El Comercio

La izquierda dinamita las opciones de pactar la fiscalidad y los presupuestos

De izquierda a derecha, Emilio León, Guillermo Martínez y Fernando Lastra, ayer, en la junta de portavoces del Parlamento.
De izquierda a derecha, Emilio León, Guillermo Martínez y Fernando Lastra, ayer, en la junta de portavoces del Parlamento. / MARIO ROJAS
  • El enfrentamiento entre PSOE e IU, partidarios de vincular ambos debates, y Podemos, que solo habla de impuestos, reduce al mínimo el margen de acuerdo

O mucho cambian las cosas, que no parece el caso, o no habrá acuerdo por la izquierda ni sobre la reforma fiscal ni sobre los presupuestos de 2017. Podemos sostiene que se trata de dos debates separados y que, de momento, su única intención es dialogar sobre impuestos. PSOE e IU, por su parte, entienden que no se puede cerrar un acuerdo en materia tributaria, de ingresos, sin discutir a la vez su impacto sobre las políticas de gasto, algo que afecta al diseño de las cuentas del próximo ejercicio. Y como ninguna de las dos partes tiene intención de ceder, los puentes que llevarían a un posible entendimiento están próximos a dinamitarse.

La realidad es que el debate sobre fiscalidad, que es de lo único que se ha hablado hasta el momento más allá de las distintas interpretaciones respecto de si eso supone o no haber abierto ya la negociación presupuestaria, tiene mucho de teatrillo. Desde luego que se han tratado asuntos de calado, caso del acercamiento de posturas entre el PSOE y Podemos sobre el impuesto de Sucesiones o el acuerdo con Izquierda Unida para impulsar tributos medioambientales, pero es un hecho que toda la negociación está contaminada por el escenario político nacional.

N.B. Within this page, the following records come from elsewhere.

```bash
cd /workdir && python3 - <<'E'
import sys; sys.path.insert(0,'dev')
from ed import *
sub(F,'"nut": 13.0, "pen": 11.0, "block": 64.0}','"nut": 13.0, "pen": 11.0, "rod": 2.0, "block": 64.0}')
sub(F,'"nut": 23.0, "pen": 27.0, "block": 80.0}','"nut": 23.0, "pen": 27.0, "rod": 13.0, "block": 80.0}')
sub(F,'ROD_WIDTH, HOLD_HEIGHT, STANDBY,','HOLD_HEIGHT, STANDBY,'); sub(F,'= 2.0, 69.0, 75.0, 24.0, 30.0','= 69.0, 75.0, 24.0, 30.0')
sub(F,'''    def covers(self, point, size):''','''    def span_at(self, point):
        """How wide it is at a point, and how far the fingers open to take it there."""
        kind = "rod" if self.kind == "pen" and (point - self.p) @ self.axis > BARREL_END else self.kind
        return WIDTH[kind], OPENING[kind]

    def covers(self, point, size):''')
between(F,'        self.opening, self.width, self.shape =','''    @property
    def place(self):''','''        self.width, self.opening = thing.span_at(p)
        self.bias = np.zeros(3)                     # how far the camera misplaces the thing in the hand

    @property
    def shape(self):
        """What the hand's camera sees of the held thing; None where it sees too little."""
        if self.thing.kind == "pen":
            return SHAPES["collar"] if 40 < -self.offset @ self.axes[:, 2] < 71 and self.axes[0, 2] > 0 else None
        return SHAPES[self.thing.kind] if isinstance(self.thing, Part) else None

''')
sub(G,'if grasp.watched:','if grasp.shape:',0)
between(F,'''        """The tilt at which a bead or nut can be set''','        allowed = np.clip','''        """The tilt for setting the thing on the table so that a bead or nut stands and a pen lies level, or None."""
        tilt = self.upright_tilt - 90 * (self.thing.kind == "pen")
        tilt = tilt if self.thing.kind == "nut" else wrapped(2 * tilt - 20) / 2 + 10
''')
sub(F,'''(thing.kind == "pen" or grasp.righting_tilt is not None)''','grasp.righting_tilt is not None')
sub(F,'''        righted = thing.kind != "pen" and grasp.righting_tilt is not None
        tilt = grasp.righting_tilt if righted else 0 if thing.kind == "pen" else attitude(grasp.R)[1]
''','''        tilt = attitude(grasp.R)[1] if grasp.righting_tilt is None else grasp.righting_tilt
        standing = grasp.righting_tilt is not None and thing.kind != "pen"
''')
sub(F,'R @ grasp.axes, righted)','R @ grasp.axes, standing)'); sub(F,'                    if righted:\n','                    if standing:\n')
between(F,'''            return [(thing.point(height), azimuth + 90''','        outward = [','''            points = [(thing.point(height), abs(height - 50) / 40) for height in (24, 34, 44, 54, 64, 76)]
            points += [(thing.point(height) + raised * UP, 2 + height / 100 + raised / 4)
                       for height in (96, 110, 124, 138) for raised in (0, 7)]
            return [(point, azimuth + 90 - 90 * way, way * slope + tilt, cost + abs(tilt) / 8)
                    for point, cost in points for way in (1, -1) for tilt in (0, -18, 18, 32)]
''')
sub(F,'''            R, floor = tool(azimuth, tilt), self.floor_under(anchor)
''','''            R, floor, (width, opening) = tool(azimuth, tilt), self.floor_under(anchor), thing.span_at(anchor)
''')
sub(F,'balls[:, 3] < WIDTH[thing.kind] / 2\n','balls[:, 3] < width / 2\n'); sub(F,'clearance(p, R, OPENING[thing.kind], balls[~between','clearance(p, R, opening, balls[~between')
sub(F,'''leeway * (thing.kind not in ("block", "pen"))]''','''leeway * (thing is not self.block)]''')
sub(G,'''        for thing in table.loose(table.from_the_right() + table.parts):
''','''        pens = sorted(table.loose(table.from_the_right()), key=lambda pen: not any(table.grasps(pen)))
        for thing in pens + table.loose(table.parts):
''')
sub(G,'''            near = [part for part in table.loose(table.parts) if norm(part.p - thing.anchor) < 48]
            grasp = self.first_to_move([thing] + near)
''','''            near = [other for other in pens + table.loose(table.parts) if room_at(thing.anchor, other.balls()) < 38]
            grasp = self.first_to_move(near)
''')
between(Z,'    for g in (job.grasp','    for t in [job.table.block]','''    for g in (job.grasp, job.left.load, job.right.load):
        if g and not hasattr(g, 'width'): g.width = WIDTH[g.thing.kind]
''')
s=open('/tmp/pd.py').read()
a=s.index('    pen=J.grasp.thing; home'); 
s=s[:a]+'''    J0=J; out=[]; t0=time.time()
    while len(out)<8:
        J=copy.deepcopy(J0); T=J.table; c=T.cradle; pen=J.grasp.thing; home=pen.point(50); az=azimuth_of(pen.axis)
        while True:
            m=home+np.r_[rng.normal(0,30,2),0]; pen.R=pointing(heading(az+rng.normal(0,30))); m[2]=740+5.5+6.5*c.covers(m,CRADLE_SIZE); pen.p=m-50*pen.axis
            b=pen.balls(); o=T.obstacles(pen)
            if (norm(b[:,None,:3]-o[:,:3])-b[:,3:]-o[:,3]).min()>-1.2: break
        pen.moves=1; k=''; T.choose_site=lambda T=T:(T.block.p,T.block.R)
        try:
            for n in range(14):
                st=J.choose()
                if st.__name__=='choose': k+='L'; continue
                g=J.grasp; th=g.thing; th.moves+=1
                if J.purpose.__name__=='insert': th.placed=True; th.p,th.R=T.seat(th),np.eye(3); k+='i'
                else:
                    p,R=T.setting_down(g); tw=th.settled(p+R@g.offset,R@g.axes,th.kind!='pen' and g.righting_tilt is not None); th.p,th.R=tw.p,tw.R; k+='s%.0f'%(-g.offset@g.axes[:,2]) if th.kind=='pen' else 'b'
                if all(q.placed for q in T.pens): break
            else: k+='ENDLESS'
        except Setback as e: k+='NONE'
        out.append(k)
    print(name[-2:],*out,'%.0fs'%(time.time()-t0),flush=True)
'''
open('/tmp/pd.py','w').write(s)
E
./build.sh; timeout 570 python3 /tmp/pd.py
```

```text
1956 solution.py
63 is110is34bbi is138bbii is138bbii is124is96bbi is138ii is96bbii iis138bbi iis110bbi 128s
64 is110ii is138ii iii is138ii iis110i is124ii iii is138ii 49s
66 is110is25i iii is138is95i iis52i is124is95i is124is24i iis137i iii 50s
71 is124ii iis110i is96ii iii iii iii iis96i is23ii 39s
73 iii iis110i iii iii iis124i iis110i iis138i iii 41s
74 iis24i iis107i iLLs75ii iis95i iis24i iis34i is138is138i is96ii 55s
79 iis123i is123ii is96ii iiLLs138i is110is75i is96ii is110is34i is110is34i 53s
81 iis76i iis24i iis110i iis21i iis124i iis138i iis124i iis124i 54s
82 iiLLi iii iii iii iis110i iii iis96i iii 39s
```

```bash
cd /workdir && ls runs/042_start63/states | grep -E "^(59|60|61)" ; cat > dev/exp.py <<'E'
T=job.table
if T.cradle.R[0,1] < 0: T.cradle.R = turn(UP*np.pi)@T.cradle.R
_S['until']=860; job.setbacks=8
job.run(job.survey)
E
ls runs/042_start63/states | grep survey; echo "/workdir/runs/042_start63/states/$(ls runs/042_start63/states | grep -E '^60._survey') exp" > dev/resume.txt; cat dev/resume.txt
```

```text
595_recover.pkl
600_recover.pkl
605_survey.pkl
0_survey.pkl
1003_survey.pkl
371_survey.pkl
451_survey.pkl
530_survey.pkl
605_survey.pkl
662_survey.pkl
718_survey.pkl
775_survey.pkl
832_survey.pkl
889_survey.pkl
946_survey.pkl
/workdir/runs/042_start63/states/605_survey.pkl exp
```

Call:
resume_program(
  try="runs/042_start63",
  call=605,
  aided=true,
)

La posibilidad de que los socialistas se abstengan en Madrid y permitan la investidura de Mariano Rajoy tiene consecuencias sobre la situación asturiana, tal y como Podemos e IU ya han advertido y el PSOE sabe. Esa realidad sobrevuela a diario la Junta General y, en el fondo, todas las partes implicadas saben que, de materializarse la abstención, las posibilidades de llegar a acuerdos en adelante, sea sobre impuestos, sea sobre presupuestos, se reducen al mínimo.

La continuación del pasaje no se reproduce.